With burled wood walls and cases decorated with cigar boxes, the small shop was more like a gentleman’s club where they happened to sell spectacles. A dapper young man came over and asked if I wanted to see anything. I pointed to a pair of tortoiseshell frames. I replaced my glasses with the empty frames. But I then had no idea how I looked, because without my glasses I was blind, like Piggy in Lord of the Flies.

“I don’t know,” I said. “How much are they?”

“Three thousand dollars,” he said casually, as if this were the going price for frames all over the world.

Three thousand dollars? Again?

“And then you have to add in the cost of the actual lenses. That’s another thousand each.”

In other words, five thousand dollars for glasses.

“Great,” I said, backing away with a big smile on my face.

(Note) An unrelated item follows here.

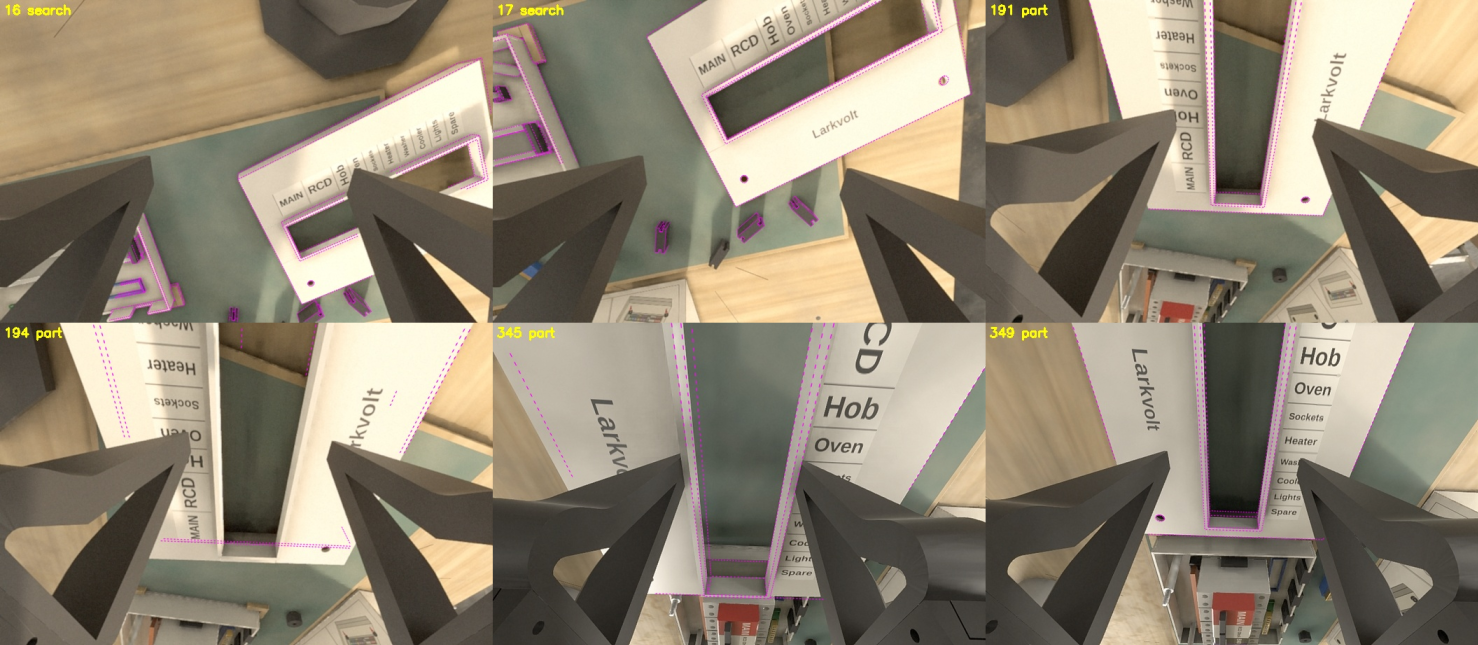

I left the store feeling self-conscious. I didn’t belong in this neighborhood and everyone in the neighborhood knew it.

Madison World, I called it. Located between Fifth and Park, it was an Aladdin’s cave of gold and silver, of diamonds and jewel-encrusted watches, of crocodile shoes and dresses scattered with hand-embroidered crystals. In Madison World, women dressed in outrageous fashions and paraded up and down the street like it was the most glamorous runway in the world.

They knew I was an interloper. They could tell by my creased cotton pants, both practical and comfortable. They knew by my hair, untouched for weeks by the smoothing heat of the blow-dryer. But mostly they knew by my shoes—Havaianas flip-flops.

I was going to have to learn how to dress again.

Madison World Sticker Shock

You’d think I’d do the obvious thing: go into a store on Madison Avenue and just buy something. But shopping in Madison World doesn’t work that way. It’s a complicated process. There’s a lot of interaction with other humans who are

there to decide whether or not they are going to sell you their wares, whether or not you can afford them, and whether or not you should even be seen in them. Purchasing something in Madison World is like trying to get your kid into an exclusive private school.

Actually, the private school process might be more pleasant because you don’t have to get undressed in front of strangers.

But first you have to find something to try on.